Monday, May 21, 2018

Infectious Diseases in Troubled Waters

ID Consults in the hospital: long hours, (relatively) low pay
I have been giving this a lot of thought recently, particularly as I battle with my institution's compensation plan to preserve salaries (note: not increase salaries) and set realistic revenue generation (RVU) expectations. 

Infectious diseases is in troubled waters. In many respects, infectious disease clinical practice is a market failure.

It should surprise few people that infectious diseases specialist are some of the lowest paid physicians, as highlighted here.  Our current healthcare system heavily rewards volume of care and procedures.  Many infectious diseases consults are high complexity, low volume.  We do not perform billable procedures.  None of this bodes well for us.
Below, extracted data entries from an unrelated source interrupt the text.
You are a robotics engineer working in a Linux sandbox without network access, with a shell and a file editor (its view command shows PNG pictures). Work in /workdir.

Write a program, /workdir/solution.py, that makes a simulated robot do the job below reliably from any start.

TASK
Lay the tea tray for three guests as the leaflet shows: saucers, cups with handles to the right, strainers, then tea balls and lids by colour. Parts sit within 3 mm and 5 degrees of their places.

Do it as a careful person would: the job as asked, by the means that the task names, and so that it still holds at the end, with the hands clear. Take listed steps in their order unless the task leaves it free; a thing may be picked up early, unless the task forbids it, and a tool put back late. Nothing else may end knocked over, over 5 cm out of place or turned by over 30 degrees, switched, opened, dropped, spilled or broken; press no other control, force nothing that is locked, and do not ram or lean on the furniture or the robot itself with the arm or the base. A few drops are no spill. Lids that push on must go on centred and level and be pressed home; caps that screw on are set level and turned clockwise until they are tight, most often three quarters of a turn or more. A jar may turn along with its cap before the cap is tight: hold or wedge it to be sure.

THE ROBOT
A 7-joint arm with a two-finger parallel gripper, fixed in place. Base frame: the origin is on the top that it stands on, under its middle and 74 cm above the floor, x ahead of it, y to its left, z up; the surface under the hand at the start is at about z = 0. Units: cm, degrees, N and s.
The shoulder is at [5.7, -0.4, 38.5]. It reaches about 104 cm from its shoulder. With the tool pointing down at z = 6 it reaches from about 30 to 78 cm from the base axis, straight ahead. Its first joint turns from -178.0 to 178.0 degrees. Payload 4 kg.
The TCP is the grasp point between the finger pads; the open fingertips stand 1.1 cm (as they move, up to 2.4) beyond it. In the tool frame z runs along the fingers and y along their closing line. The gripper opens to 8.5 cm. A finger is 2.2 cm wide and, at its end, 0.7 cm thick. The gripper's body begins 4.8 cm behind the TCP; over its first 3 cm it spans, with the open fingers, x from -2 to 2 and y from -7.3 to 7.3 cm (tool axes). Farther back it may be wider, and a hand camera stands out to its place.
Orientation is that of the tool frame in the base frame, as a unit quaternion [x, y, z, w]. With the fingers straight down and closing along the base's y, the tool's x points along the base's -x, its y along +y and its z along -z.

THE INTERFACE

This NEJM Blog on Why Experienced HIV/ID Doctors Leave Clinical Practice- the push for high volume work and the growing demands of the electronic medical record do not help.

Couple the above with competing expectations to supervise learners and publish academic work, morale plummets.

Academic infectious diseases is in jeopardy, as explored here by Drs. Wenzel and Edmond.

Until there is a fundamental change in the US healthcare system such that the primacy of volume and procedures no longer drives reimbursement, and until universities comprehend the limitations of compensation plans for certain specialties, I see no immediate relief in sight.